When community members receive the community description, they compare the clocks in the community description with the most recent clocks of the most recent magnet link or index Cid. IF the clocks in the community description are newer (more recent), they update the local copies, so that when a new magnet link or index Cid message arrives, they know to ignore outdated messages.

To read more, check: History Archives and Community Description (AI session recording).

This naturally brought us to the reception of the magnet links/index Cid (see also status-go processing magnet links and status-go publishing magnet links).

Going from Waku and layers of status-go, the accumulated messages are periodically collected using RetrieveAll functions, which passes the message to handleRetrievedMessages for processing.

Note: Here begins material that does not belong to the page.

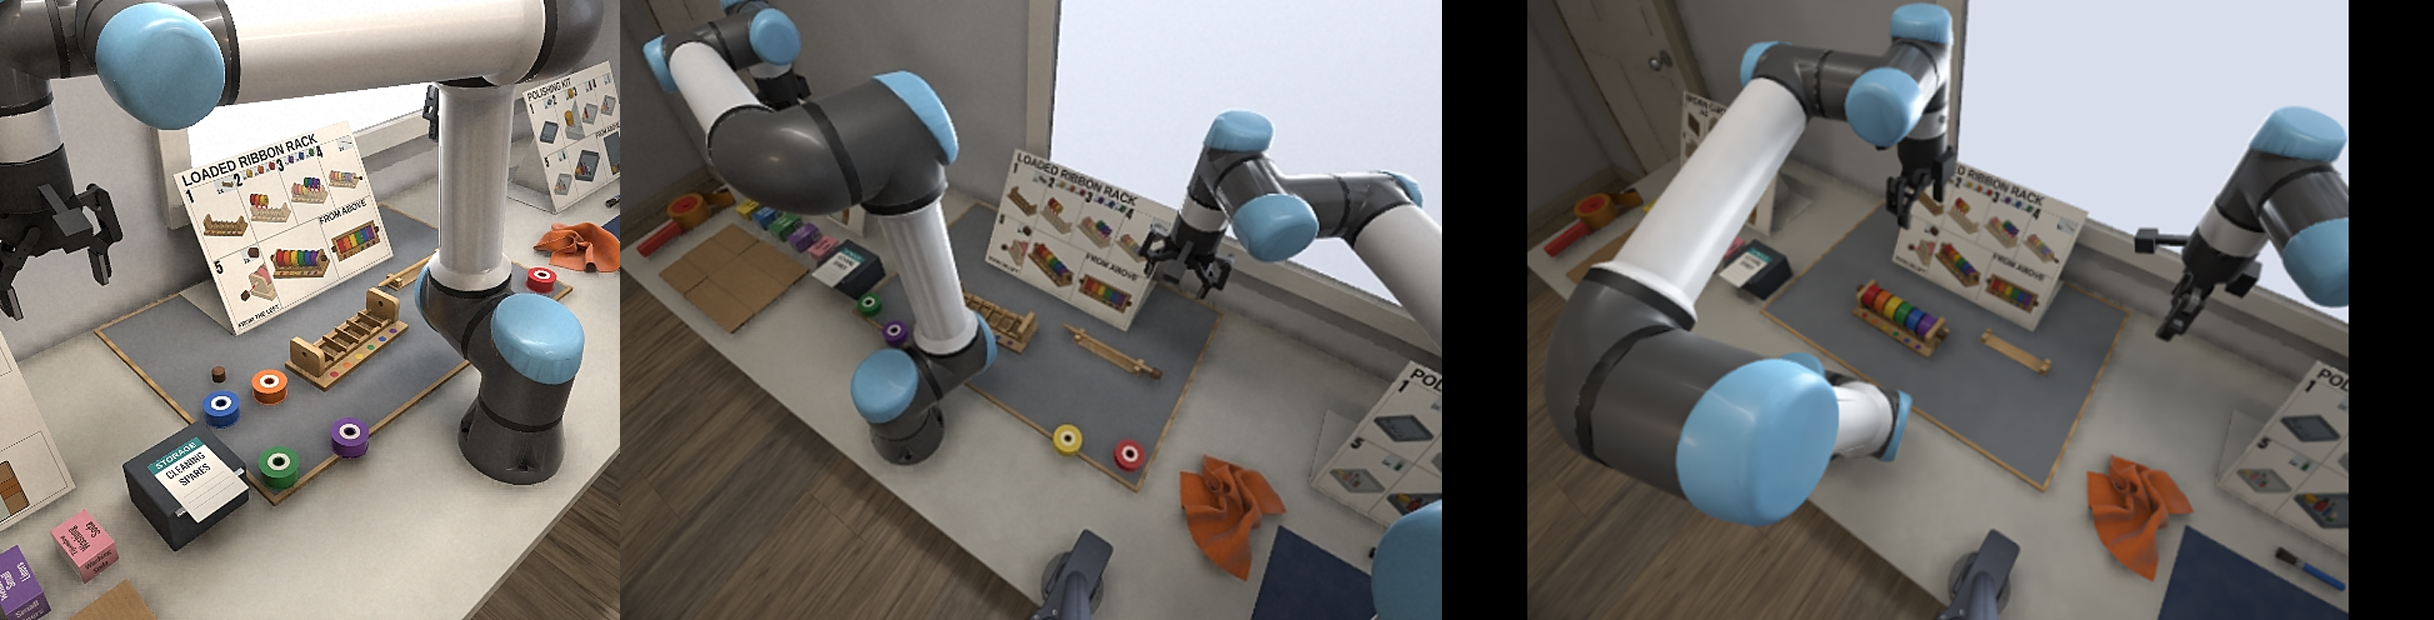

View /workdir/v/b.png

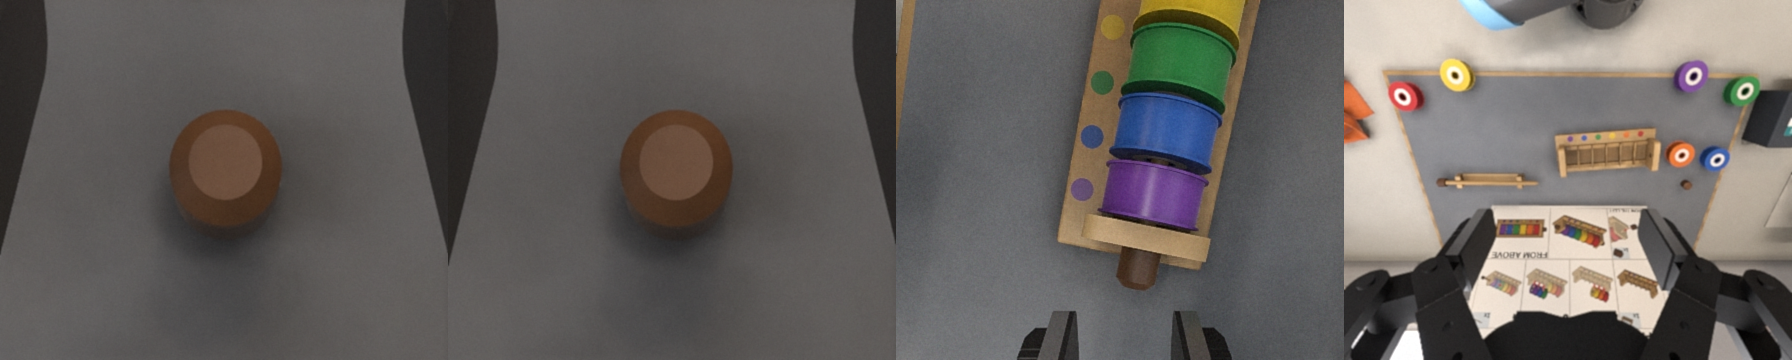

For each message, dispatchToHandler is called (in it in generated file message_handler.go generated with go generate ./cmd/generae_handlers/) where are magnet links/index Cid message are forwarded to their respective handlers: handleCommunityMessageArchiveMagnetlinkProtobuf and handleCommunityMessageArchiveIndexCidProtobuf. In the end they end up in HandleHistoryArchiveMagnetlinkMessage and HandleHistoryArchiveIndexCidMessage respectively. At the end, they trigger async processing in go routines calling downloadAndImportHistoryArchives and downloadAndImportCodexHistoryArchives. Just after the respective go routines are created, the clock are updated with m.communitiesManager.UpdateMagnetlinkMessageClock(id, clock) and m.communitiesManager.UpdateIndexCidMessageClock(id, clock).

But before even starting go routine, we check the distribution preference with GetArchiveDistributionPreference and the last seen index Cid m.communitiesManager.GetLastSeenIndexCid(id) (it will be updated after downloading the archives but before processing them in downloadAndImportCodexHistoryArchives) and the corresponding clock GetIndexCidMessageClock, to make sure we are not processing some outdated archives.

We can see that the above "integration test", in case of Codex, by calling RetrieveAll it effectively triggers archive download from Codex, yet it does not cover the dissemination of the indexCid - the test basically assumes that the index file has been stored, thus, if we want to cover more, we need to go beyond that test.

Perhaps, to cover the whole flow, it is best to build status-desktop with our status-go library and test it from there.